In agreement with the in vitro binding results (Fig. 7C), regions in TIF2 (see diagram, Fig. 9A) that interacted with MAGE-11 included TIF2 NH₂-terminal 1–627 and AD1 1011–1179 residues. This was evident by the coimmunoprecipitation of HA-MAGE and HA-MAGE-(112–429) with FLAG-TIF2 (Fig. 8C, top panel, lanes 3 and 4), FLAG-TIF2.0-(1–627) (lanes 5 and 6), and FLAG-TIF2.8-(1011–1179), which contains AD1 (lanes 7 and 8). The MAGE-(112–307) region NH₂-terminal to F-box residues 329–369 was sufficient to interact with the NH₂-terminal region of TIF2 (Fig. 8D).

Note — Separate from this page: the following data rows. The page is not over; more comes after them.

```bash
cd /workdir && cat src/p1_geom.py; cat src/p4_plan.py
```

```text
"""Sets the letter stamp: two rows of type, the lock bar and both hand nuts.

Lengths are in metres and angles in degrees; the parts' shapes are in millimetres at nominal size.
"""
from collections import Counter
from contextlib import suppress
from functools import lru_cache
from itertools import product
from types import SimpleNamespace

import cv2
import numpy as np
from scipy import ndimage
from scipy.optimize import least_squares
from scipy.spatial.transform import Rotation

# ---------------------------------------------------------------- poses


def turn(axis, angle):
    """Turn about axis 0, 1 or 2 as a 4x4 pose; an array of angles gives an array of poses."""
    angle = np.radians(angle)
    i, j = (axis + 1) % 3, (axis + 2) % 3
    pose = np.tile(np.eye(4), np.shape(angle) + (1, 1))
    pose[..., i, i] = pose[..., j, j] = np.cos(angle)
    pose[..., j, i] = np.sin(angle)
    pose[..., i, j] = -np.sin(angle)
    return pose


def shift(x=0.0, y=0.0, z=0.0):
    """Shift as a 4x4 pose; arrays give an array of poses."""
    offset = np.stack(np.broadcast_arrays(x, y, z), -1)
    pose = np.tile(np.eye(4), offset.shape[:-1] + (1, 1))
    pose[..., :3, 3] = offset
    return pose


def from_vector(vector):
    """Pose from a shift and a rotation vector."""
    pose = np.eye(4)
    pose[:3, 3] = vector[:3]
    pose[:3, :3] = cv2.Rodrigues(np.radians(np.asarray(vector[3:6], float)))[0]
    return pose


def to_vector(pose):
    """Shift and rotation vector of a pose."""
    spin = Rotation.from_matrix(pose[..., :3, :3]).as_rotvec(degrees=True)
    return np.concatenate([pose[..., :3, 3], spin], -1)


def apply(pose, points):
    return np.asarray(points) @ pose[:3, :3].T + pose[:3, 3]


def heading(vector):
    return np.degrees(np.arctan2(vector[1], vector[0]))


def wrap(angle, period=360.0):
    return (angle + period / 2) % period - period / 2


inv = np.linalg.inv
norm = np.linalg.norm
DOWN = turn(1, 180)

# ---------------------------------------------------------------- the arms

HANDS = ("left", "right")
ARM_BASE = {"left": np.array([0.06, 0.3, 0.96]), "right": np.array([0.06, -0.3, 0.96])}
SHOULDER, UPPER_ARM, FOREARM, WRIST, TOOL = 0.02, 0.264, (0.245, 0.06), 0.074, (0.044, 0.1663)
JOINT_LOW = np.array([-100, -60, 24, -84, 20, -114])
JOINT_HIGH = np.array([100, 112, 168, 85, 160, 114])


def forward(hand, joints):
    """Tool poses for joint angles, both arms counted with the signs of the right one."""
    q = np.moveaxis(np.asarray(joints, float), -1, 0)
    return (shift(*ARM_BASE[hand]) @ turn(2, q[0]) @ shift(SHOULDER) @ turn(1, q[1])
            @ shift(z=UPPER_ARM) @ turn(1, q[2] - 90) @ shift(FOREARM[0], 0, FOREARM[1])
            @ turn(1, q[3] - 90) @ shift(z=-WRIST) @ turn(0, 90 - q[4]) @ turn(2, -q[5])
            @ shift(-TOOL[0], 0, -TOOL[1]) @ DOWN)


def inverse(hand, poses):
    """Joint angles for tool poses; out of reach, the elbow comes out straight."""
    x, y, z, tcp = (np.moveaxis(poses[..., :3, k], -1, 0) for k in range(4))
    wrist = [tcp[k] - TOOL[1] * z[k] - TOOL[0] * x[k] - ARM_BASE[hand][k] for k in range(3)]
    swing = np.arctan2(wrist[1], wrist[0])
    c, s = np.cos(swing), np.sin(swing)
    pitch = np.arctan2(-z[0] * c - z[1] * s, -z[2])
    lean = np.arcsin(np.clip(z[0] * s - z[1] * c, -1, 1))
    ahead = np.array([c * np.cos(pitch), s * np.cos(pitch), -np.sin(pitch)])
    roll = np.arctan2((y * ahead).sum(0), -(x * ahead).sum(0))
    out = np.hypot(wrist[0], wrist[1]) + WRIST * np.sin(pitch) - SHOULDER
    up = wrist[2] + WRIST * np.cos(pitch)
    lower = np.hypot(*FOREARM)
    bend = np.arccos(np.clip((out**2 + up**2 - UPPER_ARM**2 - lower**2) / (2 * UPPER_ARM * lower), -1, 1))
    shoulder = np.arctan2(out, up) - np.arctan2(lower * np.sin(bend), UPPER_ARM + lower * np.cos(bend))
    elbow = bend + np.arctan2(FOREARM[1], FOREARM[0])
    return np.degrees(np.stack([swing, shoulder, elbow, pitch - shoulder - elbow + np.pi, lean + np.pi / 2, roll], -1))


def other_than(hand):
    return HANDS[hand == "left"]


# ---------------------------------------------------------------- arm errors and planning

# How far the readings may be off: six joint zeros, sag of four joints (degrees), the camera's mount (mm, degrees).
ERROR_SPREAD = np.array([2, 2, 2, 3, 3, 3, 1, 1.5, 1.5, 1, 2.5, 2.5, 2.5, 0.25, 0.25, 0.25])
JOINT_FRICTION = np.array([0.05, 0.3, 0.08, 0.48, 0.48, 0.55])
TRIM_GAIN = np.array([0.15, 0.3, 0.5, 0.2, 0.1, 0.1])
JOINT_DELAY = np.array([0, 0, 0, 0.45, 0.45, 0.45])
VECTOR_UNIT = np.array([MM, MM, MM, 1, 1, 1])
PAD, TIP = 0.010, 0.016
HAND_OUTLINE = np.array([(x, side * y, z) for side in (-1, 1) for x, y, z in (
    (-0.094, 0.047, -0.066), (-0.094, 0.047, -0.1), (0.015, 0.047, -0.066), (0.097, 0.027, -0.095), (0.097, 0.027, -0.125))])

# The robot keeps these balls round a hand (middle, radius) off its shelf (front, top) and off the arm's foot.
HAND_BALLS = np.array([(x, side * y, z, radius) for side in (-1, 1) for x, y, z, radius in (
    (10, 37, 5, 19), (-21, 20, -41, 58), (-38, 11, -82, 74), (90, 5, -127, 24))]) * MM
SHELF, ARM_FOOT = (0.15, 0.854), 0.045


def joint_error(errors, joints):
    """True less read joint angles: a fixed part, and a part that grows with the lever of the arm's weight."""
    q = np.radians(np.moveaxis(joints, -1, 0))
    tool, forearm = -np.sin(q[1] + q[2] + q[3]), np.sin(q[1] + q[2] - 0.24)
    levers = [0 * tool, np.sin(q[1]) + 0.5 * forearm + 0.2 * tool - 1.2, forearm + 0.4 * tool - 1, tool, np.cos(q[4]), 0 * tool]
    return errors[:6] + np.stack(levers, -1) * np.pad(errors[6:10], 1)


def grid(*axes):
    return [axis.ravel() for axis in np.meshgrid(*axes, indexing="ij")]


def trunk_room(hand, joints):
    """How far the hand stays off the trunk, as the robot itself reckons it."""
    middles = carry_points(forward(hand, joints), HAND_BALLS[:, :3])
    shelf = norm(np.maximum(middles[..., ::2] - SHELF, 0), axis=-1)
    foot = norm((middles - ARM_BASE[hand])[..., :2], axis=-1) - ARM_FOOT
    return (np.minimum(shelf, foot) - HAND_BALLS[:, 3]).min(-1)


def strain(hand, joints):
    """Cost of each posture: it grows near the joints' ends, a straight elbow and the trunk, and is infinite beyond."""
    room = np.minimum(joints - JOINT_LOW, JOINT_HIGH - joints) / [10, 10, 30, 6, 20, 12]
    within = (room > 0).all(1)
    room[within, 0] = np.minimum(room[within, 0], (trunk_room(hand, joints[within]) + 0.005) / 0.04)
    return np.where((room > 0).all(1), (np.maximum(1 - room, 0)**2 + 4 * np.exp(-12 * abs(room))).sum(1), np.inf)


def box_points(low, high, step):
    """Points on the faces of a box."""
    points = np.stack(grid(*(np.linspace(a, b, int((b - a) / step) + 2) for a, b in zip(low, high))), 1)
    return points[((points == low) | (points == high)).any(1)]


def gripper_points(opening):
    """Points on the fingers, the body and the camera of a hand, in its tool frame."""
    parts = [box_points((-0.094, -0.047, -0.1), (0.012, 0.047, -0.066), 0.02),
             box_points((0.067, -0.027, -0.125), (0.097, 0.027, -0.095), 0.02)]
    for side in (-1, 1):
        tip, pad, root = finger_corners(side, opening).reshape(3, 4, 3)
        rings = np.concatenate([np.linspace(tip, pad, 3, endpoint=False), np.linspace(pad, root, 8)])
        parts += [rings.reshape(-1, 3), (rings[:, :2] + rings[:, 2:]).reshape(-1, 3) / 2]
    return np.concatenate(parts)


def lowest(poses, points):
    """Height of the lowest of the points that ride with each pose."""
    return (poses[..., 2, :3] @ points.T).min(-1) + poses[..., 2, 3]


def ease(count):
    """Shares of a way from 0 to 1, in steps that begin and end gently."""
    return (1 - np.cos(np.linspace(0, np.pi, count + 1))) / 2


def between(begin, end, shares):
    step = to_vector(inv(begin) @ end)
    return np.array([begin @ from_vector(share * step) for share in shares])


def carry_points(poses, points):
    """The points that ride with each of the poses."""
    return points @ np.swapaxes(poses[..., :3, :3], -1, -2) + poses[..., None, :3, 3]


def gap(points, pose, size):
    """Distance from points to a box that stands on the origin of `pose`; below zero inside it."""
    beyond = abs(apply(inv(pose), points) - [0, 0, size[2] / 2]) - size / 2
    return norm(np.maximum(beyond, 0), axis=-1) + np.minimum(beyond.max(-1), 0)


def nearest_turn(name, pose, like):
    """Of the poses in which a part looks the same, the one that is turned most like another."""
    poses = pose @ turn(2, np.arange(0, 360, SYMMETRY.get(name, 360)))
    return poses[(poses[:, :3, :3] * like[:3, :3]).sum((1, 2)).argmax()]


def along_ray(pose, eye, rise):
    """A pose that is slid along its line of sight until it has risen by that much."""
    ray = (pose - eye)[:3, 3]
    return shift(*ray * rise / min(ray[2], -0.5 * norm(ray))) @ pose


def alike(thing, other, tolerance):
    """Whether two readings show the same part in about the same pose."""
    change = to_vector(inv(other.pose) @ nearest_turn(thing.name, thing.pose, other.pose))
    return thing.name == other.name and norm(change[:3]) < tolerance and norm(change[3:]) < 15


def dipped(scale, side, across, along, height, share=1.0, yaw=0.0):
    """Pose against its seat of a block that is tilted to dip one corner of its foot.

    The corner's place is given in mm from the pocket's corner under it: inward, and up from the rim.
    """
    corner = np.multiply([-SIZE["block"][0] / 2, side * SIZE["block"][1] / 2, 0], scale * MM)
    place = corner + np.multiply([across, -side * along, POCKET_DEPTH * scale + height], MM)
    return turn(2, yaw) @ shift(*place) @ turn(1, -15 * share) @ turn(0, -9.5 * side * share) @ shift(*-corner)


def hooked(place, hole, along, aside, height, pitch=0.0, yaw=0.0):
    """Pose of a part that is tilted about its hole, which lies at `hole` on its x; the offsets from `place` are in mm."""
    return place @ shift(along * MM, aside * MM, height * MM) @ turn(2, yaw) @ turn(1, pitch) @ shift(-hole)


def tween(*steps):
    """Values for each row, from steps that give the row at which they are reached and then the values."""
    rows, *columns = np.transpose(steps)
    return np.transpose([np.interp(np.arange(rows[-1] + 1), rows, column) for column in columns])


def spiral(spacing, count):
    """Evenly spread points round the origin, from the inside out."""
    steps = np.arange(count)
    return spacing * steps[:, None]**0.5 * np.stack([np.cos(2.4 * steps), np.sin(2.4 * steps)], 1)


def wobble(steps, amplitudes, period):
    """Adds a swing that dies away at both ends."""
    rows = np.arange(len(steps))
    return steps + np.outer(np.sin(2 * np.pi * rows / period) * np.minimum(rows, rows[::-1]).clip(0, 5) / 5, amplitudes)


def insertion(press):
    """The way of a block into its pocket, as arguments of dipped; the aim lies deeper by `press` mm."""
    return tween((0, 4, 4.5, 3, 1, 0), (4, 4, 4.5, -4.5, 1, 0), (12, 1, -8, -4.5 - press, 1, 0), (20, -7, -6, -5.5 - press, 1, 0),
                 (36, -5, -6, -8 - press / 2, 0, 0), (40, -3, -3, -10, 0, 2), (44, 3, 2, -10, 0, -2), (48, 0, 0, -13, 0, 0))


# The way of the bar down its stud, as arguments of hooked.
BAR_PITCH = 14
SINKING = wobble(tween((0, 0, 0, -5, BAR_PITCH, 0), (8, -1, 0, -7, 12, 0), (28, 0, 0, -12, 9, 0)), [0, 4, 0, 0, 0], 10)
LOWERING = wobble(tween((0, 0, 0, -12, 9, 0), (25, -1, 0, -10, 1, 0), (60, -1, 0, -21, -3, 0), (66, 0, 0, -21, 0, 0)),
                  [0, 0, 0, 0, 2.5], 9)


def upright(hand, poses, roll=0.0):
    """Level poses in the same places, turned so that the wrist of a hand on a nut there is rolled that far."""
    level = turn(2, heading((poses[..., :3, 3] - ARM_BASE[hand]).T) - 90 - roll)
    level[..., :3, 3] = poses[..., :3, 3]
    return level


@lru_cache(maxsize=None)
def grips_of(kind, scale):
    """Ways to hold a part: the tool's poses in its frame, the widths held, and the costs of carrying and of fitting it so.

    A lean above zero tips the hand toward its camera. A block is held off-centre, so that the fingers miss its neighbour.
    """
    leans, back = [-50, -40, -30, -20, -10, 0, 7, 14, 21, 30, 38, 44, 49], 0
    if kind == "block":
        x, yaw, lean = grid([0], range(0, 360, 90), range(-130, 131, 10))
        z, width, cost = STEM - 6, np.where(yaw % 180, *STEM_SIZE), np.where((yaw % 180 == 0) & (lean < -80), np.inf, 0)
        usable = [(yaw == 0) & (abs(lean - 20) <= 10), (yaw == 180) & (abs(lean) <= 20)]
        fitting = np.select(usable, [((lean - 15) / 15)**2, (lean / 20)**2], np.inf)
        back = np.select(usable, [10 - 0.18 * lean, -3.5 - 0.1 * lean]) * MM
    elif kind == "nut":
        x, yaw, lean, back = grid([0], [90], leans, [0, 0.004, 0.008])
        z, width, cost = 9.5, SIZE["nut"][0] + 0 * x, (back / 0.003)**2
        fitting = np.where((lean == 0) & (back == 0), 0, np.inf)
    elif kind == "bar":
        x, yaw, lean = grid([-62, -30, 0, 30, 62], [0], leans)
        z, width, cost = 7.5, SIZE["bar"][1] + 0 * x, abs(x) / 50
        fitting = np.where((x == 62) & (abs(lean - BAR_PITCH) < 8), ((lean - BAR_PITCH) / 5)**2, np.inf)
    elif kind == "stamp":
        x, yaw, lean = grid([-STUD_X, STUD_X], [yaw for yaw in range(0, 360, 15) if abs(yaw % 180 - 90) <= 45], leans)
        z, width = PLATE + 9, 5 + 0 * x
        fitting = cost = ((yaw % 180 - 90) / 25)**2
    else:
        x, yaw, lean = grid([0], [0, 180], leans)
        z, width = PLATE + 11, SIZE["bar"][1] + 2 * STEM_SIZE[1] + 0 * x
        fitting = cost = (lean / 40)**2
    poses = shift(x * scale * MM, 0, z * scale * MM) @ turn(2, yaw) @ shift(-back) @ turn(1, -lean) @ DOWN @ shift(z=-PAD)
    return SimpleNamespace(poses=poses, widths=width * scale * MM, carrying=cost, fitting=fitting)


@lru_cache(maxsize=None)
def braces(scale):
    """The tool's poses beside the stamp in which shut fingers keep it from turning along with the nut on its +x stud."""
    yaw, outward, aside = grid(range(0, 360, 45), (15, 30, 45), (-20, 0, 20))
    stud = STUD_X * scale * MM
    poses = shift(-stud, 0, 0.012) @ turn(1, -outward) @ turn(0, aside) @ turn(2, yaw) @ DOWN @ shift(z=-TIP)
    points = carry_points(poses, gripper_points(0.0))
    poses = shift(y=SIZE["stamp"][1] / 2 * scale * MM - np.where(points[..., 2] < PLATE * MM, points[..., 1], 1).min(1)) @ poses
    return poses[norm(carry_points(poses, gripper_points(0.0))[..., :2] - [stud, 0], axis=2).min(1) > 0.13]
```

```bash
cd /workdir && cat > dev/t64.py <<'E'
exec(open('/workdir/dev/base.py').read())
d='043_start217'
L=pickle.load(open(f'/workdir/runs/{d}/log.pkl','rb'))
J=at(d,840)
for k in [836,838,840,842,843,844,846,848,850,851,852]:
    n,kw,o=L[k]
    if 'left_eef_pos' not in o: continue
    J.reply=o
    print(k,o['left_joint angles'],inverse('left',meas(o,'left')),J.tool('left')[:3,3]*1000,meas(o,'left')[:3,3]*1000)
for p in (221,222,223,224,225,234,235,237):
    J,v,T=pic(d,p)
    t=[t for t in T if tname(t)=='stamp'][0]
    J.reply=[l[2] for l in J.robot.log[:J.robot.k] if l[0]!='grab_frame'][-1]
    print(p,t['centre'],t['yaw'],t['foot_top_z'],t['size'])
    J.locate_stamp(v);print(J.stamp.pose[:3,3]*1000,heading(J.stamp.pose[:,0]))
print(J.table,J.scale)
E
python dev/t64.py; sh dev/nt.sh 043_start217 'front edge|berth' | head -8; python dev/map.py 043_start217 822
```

FIGURE 9. — **MAGE-11 increases TIF2 AD1 activity.** A, schematic diagram of GAL-TIF2 fusion proteins showing three LXXLL motifs (LX) beginning at residues 641, 690, and 745, activation domain 1 (*AD1*) residues 1011–1131, glutamine (Q)-rich region 1131–1179, and activation domain 2 (*AD2*) residues 1288–1464. B, HeLa cells were transfected with 0.1 μg of 5×GAL4Luc3 and 0.05 μg of GAL-TIF2.0-(1–627), GAL-TIF2.1-(624–1287), and GAL-TIF2.3-(624–1179)-m123, which contains L644E,L645A,L693A,L694A,L748A,L749A mutations in the LXXLL motifs, or GAL-TIF2.2-(1288–1464), and 0.1 μg of pSG5 empty vector (—), pSG5-HA-MAGE or pSG5-HA-MAGE-(112–429). C, HeLa cells were transfected with 0.1 μg/well of 5×GAL4Luc3 and 2 ng of GAL-TIF2.8-(1011–1179) or GAL-TIF2.12-(940–1131), which contain AD1 and 0.1 μg of pSG5 (—), pSG5-HA-MAGE, or pSG5-HA-MAGE-(112–429). D, GAL-TIF2.8-(1011–1179) (2 ng), which contains AD1 was expressed in HeLa cells with 0.1 μg/well of 5×GAL4Luc3, 0.1 μg of pSG5 (—), or 0.1 μg of pSG5-HA-MAGE-(112–429) wild-type (WT) or the indicated F-box mutant. *Bottom panel*, HeLa cells were transfected with 2 μg of pSG5, pSG5-HA-MAGE-(112–429) WT, and the indicated F-box mutant. Cell extracts (150 μg of protein/lane) were analyzed on immunoblots probed with HA antibody. E, HeLa cells were transfected with 0.1 μg/well of 5×GAL4Luc3, 2 ng of GAL-TIF2.8-(1011–1179), and 0.05 μg of pSG5 (—), pSG5-HA-p300, or pSG5-HA-MAGE-(112–429) WT or V337A/L338A F-box mutant.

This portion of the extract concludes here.